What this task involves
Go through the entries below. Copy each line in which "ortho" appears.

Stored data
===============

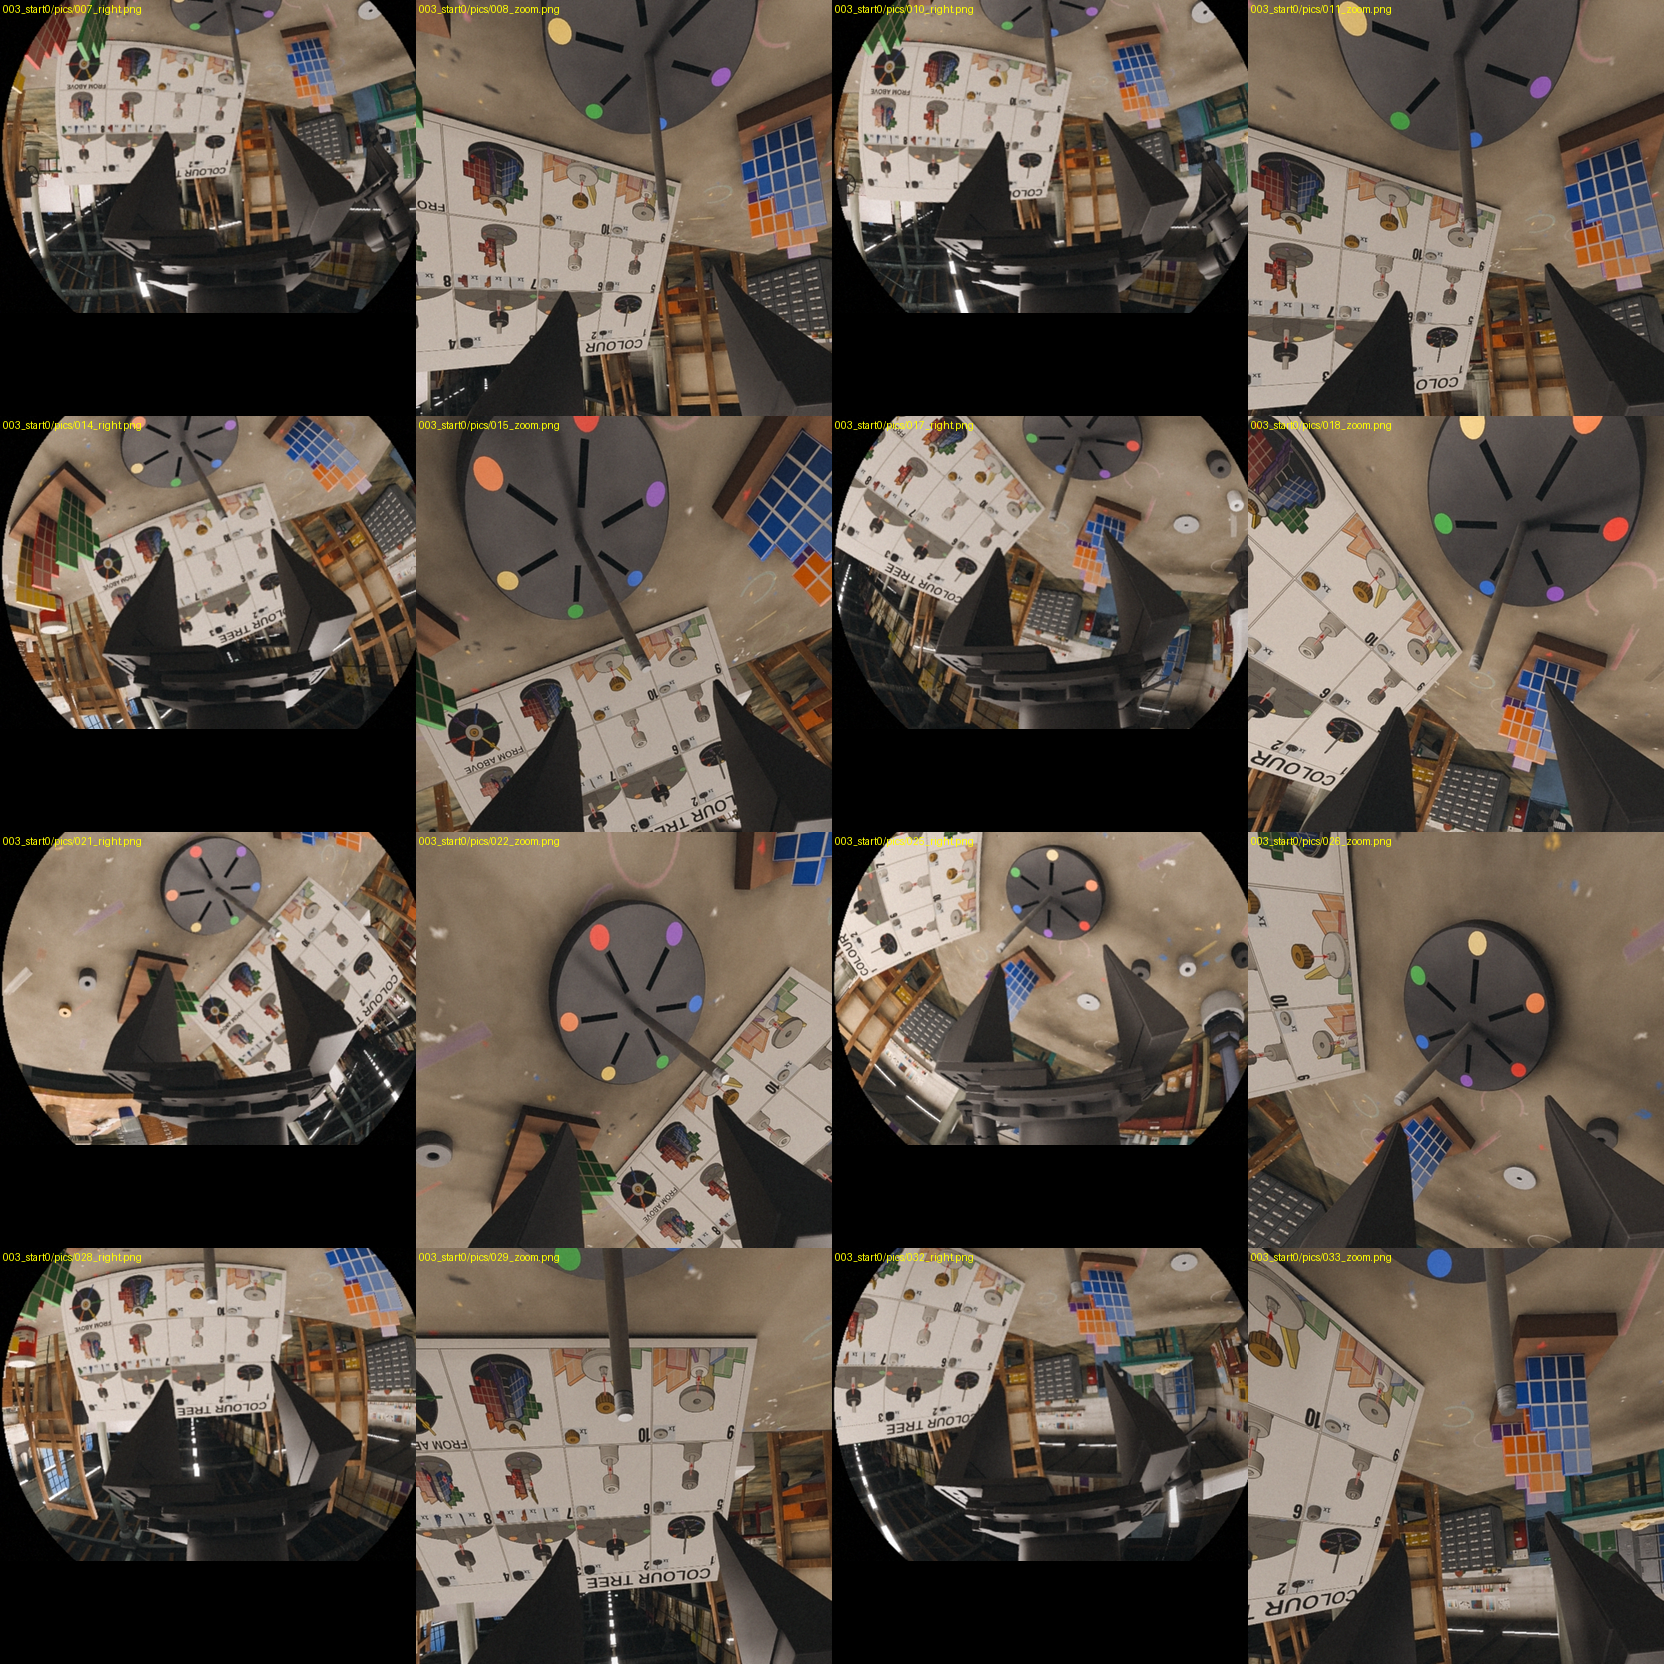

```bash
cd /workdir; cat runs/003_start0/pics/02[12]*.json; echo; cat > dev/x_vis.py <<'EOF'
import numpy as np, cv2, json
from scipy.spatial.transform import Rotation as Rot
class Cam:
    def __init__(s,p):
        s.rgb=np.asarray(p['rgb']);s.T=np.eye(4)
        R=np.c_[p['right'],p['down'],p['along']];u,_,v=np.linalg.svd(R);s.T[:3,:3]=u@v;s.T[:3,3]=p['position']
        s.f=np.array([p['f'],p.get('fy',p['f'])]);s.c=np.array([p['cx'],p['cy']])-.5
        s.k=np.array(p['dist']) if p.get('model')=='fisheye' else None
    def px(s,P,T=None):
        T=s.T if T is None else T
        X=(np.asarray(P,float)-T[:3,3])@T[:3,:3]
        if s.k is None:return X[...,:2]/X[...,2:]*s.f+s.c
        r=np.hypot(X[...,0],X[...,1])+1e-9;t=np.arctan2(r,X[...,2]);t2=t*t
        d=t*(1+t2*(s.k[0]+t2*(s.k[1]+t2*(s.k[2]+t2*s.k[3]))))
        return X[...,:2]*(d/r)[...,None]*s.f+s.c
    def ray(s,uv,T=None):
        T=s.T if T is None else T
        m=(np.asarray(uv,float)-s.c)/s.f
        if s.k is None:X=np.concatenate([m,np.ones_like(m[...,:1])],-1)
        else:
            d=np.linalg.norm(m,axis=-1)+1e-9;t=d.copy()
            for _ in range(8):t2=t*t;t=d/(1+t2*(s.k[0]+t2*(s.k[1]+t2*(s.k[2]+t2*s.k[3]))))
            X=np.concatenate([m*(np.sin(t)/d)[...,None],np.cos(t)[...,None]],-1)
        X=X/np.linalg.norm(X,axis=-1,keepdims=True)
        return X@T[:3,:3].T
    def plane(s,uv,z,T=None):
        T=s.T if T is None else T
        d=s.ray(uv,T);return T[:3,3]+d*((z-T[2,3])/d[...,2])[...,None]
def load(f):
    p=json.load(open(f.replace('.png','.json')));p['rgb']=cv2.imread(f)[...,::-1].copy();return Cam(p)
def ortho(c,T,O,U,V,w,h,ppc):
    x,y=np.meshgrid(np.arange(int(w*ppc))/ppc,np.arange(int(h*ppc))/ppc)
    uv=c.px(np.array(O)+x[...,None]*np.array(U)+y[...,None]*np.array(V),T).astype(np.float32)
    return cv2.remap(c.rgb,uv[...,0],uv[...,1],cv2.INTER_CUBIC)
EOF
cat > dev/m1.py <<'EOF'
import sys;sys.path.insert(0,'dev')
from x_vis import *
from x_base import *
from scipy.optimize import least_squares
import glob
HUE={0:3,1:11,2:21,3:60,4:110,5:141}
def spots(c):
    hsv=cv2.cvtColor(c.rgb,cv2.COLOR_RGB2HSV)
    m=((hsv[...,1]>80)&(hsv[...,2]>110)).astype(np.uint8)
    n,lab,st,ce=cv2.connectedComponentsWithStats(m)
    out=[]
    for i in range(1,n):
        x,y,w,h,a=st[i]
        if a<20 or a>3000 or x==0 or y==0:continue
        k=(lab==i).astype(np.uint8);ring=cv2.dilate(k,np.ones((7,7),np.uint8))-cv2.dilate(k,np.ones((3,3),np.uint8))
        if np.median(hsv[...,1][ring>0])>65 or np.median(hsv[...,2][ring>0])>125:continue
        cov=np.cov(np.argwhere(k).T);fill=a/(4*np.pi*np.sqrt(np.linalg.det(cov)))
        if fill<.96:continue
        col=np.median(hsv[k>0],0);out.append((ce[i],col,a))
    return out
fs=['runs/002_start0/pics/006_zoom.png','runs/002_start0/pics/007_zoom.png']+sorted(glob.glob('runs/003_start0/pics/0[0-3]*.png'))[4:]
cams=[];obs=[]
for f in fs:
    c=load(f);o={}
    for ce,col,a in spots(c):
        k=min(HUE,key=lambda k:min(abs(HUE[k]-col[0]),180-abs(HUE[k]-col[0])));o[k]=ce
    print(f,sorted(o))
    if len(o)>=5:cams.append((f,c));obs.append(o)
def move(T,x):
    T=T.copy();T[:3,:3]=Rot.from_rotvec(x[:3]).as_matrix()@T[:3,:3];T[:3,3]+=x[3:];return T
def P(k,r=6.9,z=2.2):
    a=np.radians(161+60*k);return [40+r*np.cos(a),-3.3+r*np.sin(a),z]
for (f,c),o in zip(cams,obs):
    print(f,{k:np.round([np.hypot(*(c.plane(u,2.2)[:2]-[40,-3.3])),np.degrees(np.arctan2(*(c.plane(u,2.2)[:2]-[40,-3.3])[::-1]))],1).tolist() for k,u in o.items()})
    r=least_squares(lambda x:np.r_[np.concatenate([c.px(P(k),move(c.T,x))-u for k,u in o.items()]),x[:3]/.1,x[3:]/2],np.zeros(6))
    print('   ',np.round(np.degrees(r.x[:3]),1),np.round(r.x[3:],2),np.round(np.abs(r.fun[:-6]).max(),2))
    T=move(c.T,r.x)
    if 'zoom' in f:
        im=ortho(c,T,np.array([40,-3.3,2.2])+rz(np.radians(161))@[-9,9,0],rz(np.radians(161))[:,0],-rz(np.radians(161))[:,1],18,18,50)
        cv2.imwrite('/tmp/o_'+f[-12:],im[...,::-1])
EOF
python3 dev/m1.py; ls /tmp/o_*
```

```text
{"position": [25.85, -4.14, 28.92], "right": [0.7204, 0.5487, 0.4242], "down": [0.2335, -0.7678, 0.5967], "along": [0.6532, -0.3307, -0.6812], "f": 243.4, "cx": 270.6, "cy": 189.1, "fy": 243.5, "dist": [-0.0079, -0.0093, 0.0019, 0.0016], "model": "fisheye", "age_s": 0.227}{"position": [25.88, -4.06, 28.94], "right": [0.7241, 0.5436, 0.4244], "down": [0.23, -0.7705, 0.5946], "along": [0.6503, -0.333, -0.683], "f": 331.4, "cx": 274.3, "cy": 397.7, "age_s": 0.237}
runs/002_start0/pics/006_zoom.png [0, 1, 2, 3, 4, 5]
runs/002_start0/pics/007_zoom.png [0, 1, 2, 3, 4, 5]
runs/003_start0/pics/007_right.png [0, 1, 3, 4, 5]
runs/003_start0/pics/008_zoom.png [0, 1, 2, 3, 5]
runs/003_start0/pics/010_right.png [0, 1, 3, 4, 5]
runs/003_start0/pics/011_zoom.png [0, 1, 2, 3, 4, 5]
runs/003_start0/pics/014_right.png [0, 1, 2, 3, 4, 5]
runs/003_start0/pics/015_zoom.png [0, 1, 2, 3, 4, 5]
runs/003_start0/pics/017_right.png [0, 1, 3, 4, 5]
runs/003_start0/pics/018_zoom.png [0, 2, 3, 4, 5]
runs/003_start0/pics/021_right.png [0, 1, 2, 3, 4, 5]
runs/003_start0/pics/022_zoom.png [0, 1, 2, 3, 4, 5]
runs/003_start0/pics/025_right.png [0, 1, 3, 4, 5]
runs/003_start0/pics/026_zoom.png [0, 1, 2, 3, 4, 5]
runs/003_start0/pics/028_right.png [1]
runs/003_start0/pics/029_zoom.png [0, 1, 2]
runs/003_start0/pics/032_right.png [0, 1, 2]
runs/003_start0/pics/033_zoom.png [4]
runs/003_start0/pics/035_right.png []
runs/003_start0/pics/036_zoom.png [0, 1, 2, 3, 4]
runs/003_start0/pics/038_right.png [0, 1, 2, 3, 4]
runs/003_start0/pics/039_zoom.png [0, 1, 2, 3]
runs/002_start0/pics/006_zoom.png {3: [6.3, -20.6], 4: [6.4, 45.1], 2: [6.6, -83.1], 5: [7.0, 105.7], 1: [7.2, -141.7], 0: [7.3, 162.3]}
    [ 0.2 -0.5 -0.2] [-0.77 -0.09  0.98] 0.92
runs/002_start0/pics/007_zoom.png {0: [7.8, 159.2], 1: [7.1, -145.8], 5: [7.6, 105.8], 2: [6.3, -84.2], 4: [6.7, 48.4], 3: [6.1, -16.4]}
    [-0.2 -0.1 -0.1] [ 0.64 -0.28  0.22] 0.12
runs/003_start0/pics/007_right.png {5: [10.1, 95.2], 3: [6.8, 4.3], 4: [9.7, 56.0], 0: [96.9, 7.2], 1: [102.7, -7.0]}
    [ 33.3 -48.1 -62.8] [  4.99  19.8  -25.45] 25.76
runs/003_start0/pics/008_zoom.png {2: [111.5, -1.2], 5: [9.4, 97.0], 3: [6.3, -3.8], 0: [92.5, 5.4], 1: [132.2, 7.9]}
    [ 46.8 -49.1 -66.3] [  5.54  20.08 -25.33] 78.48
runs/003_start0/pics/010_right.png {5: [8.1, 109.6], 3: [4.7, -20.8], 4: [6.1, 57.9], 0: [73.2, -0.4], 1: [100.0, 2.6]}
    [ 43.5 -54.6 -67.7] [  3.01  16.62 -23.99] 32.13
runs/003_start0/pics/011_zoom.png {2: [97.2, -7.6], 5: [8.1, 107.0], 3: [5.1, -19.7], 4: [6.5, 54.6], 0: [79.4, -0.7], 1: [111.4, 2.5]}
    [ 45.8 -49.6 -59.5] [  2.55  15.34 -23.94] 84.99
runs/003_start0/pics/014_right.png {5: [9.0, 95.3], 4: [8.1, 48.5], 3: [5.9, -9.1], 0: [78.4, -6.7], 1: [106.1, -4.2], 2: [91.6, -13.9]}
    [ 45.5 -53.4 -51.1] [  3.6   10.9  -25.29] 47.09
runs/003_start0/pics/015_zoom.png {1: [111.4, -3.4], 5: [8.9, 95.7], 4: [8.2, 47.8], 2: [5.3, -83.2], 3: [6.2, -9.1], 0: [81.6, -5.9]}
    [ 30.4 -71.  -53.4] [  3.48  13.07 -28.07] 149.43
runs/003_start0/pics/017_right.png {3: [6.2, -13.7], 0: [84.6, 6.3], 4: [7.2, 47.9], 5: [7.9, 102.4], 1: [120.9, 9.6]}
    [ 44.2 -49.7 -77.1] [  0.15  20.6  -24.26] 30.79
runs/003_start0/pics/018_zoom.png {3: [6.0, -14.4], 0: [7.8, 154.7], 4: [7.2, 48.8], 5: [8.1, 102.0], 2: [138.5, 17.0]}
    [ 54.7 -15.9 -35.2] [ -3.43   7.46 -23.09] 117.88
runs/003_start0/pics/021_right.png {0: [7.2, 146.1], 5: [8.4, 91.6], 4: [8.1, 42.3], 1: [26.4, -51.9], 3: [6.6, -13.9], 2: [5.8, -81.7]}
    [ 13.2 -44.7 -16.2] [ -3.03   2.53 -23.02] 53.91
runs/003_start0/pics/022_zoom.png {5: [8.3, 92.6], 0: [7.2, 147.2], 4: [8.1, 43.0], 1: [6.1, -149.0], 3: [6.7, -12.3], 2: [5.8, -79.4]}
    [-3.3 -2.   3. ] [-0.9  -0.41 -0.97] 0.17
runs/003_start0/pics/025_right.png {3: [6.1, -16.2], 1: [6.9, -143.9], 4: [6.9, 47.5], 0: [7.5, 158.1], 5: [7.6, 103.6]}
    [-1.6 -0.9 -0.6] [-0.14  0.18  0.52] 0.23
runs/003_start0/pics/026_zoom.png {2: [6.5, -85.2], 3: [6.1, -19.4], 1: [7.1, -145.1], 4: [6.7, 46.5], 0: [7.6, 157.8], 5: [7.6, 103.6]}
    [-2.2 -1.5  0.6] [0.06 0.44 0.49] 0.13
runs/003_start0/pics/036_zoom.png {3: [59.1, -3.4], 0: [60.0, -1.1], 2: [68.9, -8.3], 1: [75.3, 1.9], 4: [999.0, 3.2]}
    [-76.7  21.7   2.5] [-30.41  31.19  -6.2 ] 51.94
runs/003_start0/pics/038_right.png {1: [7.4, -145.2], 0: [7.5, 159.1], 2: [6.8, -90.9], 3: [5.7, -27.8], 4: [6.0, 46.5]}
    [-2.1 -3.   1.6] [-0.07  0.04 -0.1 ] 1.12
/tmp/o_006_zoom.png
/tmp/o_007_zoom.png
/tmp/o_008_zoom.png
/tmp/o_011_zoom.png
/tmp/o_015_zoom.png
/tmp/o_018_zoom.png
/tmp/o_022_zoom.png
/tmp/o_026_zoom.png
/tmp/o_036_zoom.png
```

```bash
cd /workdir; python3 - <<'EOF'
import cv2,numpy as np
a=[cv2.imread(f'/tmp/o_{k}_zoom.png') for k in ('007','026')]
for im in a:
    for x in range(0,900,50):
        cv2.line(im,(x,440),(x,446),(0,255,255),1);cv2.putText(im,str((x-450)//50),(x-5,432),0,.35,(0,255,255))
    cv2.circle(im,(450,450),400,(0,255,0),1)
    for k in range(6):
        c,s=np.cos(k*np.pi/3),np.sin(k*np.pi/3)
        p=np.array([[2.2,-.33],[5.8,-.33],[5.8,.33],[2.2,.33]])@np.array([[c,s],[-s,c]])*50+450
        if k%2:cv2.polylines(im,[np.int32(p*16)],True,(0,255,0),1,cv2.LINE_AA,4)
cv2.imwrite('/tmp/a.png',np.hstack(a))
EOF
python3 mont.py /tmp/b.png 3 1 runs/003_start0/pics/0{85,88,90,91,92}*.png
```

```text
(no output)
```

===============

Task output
def ortho(c,T,O,U,V,w,h,ppc):
        im=ortho(c,T,np.array([40,-3.3,2.2])+rz(np.radians(161))@[-9,9,0],rz(np.radians(161))[:,0],-rz(np.radians(161))[:,1],18,18,50)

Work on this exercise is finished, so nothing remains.